The Florida Department of State Business Registration shows Gemma Grey LLC as the owner of Gemma Fish + Oyster. 

McKinley said Regency’s goal for the two-story restaurant on the “pin corner” was “to find a combination of a great operator serving a cuisine that wasn’t currently represented in San Marco with a distinctively welcoming buildout.”

“Brittany and Mike check all these boxes plus have a passion for their craft that is unmistakable every time you meet with them,” he said by email.

“Jacksonville has a few strong restaurant groups/operators, but overall is under represented with best in class local operators running multiple restaurants with various cuisines when compared to other markets like Tampa, Atlanta, Nashville.”

McKinley said Gemma Fish and Oyster “will be a great addition to the dining scene in San Marco that will draw from a larger trade area for customers looking for a quality food/experience.”
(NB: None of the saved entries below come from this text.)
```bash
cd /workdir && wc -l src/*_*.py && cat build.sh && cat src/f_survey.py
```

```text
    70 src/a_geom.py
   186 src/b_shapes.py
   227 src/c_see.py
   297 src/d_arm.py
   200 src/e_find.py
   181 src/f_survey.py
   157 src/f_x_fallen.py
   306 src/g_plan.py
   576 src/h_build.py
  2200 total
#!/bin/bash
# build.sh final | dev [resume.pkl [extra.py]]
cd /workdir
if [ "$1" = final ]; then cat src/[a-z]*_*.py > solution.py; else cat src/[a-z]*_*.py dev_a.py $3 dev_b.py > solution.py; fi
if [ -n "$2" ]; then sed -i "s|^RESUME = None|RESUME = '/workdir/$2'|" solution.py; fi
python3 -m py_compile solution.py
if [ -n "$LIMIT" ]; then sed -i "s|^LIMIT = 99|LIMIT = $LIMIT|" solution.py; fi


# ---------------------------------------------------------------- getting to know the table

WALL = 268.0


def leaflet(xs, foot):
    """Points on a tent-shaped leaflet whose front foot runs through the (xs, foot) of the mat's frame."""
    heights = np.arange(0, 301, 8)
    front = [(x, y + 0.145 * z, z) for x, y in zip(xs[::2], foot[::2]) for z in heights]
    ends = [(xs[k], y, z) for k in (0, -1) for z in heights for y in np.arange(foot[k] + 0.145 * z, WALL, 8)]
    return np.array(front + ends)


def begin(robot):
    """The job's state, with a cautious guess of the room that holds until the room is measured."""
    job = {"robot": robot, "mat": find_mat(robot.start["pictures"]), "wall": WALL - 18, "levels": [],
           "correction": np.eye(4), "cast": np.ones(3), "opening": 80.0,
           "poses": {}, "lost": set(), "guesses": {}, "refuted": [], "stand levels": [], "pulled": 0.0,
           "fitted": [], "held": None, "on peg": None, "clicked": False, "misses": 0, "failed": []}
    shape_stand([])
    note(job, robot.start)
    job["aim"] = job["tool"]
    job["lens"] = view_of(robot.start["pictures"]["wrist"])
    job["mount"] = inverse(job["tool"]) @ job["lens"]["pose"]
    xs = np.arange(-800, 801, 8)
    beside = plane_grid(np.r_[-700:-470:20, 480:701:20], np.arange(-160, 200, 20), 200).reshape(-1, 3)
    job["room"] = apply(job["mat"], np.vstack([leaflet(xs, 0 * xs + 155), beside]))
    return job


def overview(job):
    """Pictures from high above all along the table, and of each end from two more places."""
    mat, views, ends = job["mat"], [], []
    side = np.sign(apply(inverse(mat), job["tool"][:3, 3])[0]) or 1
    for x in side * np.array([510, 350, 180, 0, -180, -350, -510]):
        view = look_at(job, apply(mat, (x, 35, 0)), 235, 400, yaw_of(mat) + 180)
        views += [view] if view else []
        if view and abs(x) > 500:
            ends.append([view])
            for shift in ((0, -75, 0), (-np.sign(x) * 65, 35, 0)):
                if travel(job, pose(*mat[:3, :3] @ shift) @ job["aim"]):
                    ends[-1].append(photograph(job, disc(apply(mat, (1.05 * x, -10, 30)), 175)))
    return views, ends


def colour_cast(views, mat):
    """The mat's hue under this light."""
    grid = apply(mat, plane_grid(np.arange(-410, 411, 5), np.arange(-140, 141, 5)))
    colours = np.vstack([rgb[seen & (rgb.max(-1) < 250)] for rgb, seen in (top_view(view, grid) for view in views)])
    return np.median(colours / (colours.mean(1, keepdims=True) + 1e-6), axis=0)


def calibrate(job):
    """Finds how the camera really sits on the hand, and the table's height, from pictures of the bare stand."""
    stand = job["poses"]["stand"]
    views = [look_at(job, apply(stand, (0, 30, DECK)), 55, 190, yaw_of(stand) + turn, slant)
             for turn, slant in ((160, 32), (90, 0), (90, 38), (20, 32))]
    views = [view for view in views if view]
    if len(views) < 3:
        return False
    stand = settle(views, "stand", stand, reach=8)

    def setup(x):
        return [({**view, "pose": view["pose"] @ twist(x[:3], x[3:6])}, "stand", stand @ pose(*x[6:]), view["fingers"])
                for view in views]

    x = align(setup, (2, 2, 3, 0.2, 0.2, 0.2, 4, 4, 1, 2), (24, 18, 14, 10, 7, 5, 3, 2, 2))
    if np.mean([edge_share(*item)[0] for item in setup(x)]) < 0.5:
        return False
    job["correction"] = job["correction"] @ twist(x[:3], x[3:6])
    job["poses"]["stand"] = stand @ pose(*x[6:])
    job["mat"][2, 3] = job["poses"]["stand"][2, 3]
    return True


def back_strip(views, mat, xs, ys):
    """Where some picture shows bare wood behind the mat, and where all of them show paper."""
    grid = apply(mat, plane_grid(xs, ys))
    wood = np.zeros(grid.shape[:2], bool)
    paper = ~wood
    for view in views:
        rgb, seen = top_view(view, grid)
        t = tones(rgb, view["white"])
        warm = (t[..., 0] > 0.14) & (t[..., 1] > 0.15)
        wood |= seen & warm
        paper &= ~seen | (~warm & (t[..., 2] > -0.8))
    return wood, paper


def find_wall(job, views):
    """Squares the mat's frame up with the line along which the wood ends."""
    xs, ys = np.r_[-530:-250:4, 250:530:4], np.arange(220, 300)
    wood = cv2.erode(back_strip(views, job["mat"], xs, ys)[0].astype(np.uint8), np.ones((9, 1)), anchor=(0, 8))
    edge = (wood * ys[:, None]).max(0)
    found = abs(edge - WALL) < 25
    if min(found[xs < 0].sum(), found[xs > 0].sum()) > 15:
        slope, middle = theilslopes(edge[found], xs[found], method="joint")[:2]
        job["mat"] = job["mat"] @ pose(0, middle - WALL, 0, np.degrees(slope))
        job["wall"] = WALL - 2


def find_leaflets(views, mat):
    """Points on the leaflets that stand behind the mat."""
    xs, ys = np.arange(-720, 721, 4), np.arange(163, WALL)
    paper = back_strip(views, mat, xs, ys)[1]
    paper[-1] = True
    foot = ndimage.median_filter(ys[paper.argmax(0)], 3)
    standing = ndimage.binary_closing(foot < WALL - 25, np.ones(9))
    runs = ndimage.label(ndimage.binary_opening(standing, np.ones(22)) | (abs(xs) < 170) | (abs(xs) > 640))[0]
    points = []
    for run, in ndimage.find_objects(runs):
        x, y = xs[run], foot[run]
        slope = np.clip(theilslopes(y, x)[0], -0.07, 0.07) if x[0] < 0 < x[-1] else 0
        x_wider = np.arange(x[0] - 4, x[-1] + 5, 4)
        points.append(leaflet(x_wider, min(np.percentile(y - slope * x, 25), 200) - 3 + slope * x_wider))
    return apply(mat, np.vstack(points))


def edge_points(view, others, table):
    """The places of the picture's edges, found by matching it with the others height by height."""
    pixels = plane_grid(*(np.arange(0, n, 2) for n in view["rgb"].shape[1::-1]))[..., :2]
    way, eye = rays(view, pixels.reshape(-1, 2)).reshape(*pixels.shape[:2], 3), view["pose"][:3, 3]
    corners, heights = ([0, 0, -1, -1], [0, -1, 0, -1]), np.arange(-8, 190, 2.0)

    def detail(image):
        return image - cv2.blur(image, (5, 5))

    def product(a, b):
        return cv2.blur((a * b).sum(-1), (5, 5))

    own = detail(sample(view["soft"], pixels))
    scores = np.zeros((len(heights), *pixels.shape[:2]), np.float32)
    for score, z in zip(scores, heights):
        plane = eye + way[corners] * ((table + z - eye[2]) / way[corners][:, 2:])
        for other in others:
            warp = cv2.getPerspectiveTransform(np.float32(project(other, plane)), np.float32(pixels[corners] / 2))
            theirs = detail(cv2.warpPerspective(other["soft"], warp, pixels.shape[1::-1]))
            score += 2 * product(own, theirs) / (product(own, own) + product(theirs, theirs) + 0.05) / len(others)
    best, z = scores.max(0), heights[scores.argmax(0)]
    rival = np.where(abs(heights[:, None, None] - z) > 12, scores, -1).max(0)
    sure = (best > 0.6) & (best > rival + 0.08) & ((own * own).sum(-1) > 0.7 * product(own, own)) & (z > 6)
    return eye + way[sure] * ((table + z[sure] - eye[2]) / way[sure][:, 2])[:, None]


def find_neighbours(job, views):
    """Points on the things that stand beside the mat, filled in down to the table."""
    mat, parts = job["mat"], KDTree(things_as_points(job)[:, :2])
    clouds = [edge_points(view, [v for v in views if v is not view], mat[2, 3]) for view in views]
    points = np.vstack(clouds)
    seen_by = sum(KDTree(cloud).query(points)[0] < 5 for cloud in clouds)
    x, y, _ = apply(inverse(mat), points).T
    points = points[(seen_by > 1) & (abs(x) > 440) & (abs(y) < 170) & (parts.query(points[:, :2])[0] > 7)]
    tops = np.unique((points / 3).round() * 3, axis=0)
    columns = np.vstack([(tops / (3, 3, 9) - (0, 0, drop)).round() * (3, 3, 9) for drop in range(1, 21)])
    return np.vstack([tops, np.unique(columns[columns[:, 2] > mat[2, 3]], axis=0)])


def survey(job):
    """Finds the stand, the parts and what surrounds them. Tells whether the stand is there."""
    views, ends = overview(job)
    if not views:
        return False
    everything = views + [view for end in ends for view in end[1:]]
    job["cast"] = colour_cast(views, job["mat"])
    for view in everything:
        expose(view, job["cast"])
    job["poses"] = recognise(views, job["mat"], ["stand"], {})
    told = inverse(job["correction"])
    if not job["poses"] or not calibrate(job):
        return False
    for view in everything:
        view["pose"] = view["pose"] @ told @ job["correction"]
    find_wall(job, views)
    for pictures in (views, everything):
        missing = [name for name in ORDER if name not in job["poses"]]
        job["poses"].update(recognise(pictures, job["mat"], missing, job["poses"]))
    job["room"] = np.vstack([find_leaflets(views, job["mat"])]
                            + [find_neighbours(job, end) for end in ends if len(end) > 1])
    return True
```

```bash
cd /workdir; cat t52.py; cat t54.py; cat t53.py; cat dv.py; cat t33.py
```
The architect is Jacksonville-based Design Cooperative. No contractor has been chosen.

Ember & Iron opened Feb. 22, 2021, at 60 Shops Blvd., Unit 80, in the Shoppes of St. Johns Parkway.
Ember & Iron opened Feb. 22, 2021, at 60 Shops Blvd., Unit 80, in the Shoppes of St. Johns Parkway.

Ember & Iron 

Ember & Iron opened Feb. 22, 2021, at 60 Shops Blvd., Unit 80, in the Shoppes of St. Johns Parkway.

A news release then said Mike Cooney had been in the restaurant business for 17 years. Brittany Cooney also had been in the restaurant business for the past eight years, it said.

Ember & Iron offers “rustic American fare” prepared on an 8-foot-long custom, oak-burning grill.

“I’ve been dreaming of my own restaurant since I was a teenager. The idea for Ember & Iron came from my memories of cooking around a grill or fire with my family,” Mike Cooney said in a February 2021 news release.

“Cooking over an oak-burning grill produces flavors that you can’t get from a gas grill. Combined with fresh, seasonal ingredients, live fire cooking allows us to offer a menu unlike any other in the area.” 

The menu features “beginnings” from $6 to $17 such as fried pickles, chorizo braised mussels, oysters on the half shell, blue crab hush puppies  and beef tartare.

The menu includes soups and salads and pastas and sandwiches.

Its ember roasted items range from a half buttermilk chicken at $26 to rib-eye at $55.

The cast iron menu offerings range from $24 for shrimp and grits to $32 for seared scallops. There are sides, a children’s menu and desserts.

Hours are 4-10 p.m. Sunday through Thursday, and 4-10:30 p.m. Friday and Saturday, and 11 a.m.-3 p.m. and 4-9 p.m. Sunday for brunch and dinner service.

The 4,598-square-foot restaurant seats 161 indoors and 34 on an outdoor patio. The restaurant build-out cost was $1.5 million and was designed by Brittany Cooney.